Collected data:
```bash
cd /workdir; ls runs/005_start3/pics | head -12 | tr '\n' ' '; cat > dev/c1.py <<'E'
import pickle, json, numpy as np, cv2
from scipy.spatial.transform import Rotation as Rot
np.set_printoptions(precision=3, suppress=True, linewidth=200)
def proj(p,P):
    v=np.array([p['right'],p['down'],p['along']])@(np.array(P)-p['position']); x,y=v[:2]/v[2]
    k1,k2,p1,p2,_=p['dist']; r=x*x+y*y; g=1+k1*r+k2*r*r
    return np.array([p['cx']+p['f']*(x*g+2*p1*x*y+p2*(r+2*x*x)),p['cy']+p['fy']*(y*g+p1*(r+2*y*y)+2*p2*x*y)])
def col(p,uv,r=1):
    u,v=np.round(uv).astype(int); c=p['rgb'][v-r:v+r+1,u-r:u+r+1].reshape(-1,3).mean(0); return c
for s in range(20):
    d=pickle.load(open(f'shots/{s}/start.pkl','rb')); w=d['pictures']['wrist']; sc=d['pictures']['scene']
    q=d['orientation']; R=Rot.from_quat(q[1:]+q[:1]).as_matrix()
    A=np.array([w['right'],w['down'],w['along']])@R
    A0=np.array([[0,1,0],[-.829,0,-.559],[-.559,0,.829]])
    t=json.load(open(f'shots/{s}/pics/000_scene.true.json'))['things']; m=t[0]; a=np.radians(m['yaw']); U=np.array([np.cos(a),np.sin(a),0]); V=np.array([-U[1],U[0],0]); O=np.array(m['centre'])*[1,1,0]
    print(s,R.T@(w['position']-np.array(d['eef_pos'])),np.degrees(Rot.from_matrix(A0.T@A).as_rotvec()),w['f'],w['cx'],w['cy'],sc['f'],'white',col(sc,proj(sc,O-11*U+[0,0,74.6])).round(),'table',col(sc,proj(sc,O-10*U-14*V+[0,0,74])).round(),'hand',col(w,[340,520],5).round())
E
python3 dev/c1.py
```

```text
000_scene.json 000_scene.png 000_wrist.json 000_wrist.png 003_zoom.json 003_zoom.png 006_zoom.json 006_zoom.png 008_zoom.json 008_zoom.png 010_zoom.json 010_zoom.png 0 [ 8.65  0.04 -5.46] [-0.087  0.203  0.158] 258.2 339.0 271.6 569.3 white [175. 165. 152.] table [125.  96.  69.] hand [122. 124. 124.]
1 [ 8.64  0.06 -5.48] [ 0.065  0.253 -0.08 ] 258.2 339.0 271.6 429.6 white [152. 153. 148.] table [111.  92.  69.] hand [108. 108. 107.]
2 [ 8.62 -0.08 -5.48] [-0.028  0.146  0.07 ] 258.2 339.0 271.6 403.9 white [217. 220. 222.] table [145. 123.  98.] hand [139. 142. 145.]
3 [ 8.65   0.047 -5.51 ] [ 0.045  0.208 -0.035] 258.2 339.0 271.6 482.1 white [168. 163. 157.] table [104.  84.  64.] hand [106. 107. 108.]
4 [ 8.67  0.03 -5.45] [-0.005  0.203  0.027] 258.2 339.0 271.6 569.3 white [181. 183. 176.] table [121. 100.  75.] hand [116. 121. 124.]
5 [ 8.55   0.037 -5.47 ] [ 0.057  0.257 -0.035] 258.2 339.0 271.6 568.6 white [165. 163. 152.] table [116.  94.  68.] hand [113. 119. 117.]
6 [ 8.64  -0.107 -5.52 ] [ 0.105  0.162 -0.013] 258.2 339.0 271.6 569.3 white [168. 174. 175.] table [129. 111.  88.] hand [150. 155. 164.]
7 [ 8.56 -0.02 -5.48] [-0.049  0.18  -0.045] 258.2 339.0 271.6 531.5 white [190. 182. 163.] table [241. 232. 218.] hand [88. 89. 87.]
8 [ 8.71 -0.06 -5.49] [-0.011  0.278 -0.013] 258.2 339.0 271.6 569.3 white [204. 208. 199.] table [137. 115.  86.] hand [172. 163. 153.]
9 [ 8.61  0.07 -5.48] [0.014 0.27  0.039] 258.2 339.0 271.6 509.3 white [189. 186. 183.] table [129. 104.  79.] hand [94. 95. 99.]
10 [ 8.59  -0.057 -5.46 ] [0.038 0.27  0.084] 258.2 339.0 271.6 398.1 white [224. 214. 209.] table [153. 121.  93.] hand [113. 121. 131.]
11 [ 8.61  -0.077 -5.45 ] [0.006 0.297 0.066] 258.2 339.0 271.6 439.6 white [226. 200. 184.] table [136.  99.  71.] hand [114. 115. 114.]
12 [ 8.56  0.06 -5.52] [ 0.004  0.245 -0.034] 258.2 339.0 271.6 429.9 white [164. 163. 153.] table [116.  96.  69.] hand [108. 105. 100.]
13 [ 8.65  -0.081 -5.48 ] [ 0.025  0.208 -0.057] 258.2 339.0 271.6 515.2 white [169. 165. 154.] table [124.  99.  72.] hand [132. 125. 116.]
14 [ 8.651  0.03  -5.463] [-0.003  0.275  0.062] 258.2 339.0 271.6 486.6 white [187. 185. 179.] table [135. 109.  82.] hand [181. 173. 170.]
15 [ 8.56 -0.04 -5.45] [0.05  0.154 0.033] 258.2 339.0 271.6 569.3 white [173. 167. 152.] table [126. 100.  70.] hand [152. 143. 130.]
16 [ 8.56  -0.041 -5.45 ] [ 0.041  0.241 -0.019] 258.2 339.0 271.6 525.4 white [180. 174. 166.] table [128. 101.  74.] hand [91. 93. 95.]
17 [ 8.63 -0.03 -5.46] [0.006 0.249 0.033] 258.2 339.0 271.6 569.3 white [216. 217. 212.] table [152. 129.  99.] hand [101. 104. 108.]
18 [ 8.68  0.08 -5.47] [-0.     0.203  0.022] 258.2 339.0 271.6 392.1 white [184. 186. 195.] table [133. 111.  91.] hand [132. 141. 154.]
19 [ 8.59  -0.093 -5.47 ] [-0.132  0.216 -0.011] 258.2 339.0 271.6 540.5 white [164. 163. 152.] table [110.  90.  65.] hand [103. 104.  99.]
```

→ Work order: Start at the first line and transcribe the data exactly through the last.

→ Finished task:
```bash
cd /workdir; ls runs/005_start3/pics | head -12 | tr '\n' ' '; cat > dev/c1.py <<'E'
import pickle, json, numpy as np, cv2
from scipy.spatial.transform import Rotation as Rot
np.set_printoptions(precision=3, suppress=True, linewidth=200)
def proj(p,P):
    v=np.array([p['right'],p['down'],p['along']])@(np.array(P)-p['position']); x,y=v[:2]/v[2]
    k1,k2,p1,p2,_=p['dist']; r=x*x+y*y; g=1+k1*r+k2*r*r
    return np.array([p['cx']+p['f']*(x*g+2*p1*x*y+p2*(r+2*x*x)),p['cy']+p['fy']*(y*g+p1*(r+2*y*y)+2*p2*x*y)])
def col(p,uv,r=1):
    u,v=np.round(uv).astype(int); c=p['rgb'][v-r:v+r+1,u-r:u+r+1].reshape(-1,3).mean(0); return c
for s in range(20):
    d=pickle.load(open(f'shots/{s}/start.pkl','rb')); w=d['pictures']['wrist']; sc=d['pictures']['scene']
    q=d['orientation']; R=Rot.from_quat(q[1:]+q[:1]).as_matrix()
    A=np.array([w['right'],w['down'],w['along']])@R
    A0=np.array([[0,1,0],[-.829,0,-.559],[-.559,0,.829]])
    t=json.load(open(f'shots/{s}/pics/000_scene.true.json'))['things']; m=t[0]; a=np.radians(m['yaw']); U=np.array([np.cos(a),np.sin(a),0]); V=np.array([-U[1],U[0],0]); O=np.array(m['centre'])*[1,1,0]
    print(s,R.T@(w['position']-np.array(d['eef_pos'])),np.degrees(Rot.from_matrix(A0.T@A).as_rotvec()),w['f'],w['cx'],w['cy'],sc['f'],'white',col(sc,proj(sc,O-11*U+[0,0,74.6])).round(),'table',col(sc,proj(sc,O-10*U-14*V+[0,0,74])).round(),'hand',col(w,[340,520],5).round())
E
python3 dev/c1.py
```

```text
000_scene.json 000_scene.png 000_wrist.json 000_wrist.png 003_zoom.json 003_zoom.png 006_zoom.json 006_zoom.png 008_zoom.json 008_zoom.png 010_zoom.json 010_zoom.png 0 [ 8.65  0.04 -5.46] [-0.087  0.203  0.158] 258.2 339.0 271.6 569.3 white [175. 165. 152.] table [125.  96.  69.] hand [122. 124. 124.]
1 [ 8.64  0.06 -5.48] [ 0.065  0.253 -0.08 ] 258.2 339.0 271.6 429.6 white [152. 153. 148.] table [111.  92.  69.] hand [108. 108. 107.]
2 [ 8.62 -0.08 -5.48] [-0.028  0.146  0.07 ] 258.2 339.0 271.6 403.9 white [217. 220. 222.] table [145. 123.  98.] hand [139. 142. 145.]
3 [ 8.65   0.047 -5.51 ] [ 0.045  0.208 -0.035] 258.2 339.0 271.6 482.1 white [168. 163. 157.] table [104.  84.  64.] hand [106. 107. 108.]
4 [ 8.67  0.03 -5.45] [-0.005  0.203  0.027] 258.2 339.0 271.6 569.3 white [181. 183. 176.] table [121. 100.  75.] hand [116. 121. 124.]
5 [ 8.55   0.037 -5.47 ] [ 0.057  0.257 -0.035] 258.2 339.0 271.6 568.6 white [165. 163. 152.] table [116.  94.  68.] hand [113. 119. 117.]
6 [ 8.64  -0.107 -5.52 ] [ 0.105  0.162 -0.013] 258.2 339.0 271.6 569.3 white [168. 174. 175.] table [129. 111.  88.] hand [150. 155. 164.]
7 [ 8.56 -0.02 -5.48] [-0.049  0.18  -0.045] 258.2 339.0 271.6 531.5 white [190. 182. 163.] table [241. 232. 218.] hand [88. 89. 87.]
8 [ 8.71 -0.06 -5.49] [-0.011  0.278 -0.013] 258.2 339.0 271.6 569.3 white [204. 208. 199.] table [137. 115.  86.] hand [172. 163. 153.]
9 [ 8.61  0.07 -5.48] [0.014 0.27  0.039] 258.2 339.0 271.6 509.3 white [189. 186. 183.] table [129. 104.  79.] hand [94. 95. 99.]
10 [ 8.59  -0.057 -5.46 ] [0.038 0.27  0.084] 258.2 339.0 271.6 398.1 white [224. 214. 209.] table [153. 121.  93.] hand [113. 121. 131.]
11 [ 8.61  -0.077 -5.45 ] [0.006 0.297 0.066] 258.2 339.0 271.6 439.6 white [226. 200. 184.] table [136.  99.  71.] hand [114. 115. 114.]
12 [ 8.56  0.06 -5.52] [ 0.004  0.245 -0.034] 258.2 339.0 271.6 429.9 white [164. 163. 153.] table [116.  96.  69.] hand [108. 105. 100.]
13 [ 8.65  -0.081 -5.48 ] [ 0.025  0.208 -0.057] 258.2 339.0 271.6 515.2 white [169. 165. 154.] table [124.  99.  72.] hand [132. 125. 116.]
14 [ 8.651  0.03  -5.463] [-0.003  0.275  0.062] 258.2 339.0 271.6 486.6 white [187. 185. 179.] table [135. 109.  82.] hand [181. 173. 170.]
15 [ 8.56 -0.04 -5.45] [0.05  0.154 0.033] 258.2 339.0 271.6 569.3 white [173. 167. 152.] table [126. 100.  70.] hand [152. 143. 130.]
16 [ 8.56  -0.041 -5.45 ] [ 0.041  0.241 -0.019] 258.2 339.0 271.6 525.4 white [180. 174. 166.] table [128. 101.  74.] hand [91. 93. 95.]
17 [ 8.63 -0.03 -5.46] [0.006 0.249 0.033] 258.2 339.0 271.6 569.3 white [216. 217. 212.] table [152. 129.  99.] hand [101. 104. 108.]
18 [ 8.68  0.08 -5.47] [-0.     0.203  0.022] 258.2 339.0 271.6 392.1 white [184. 186. 195.] table [133. 111.  91.] hand [132. 141. 154.]
19 [ 8.59  -0.093 -5.47 ] [-0.132  0.216 -0.011] 258.2 339.0 271.6 540.5 white [164. 163. 152.] table [110.  90.  65.] hand [103. 104.  99.]
```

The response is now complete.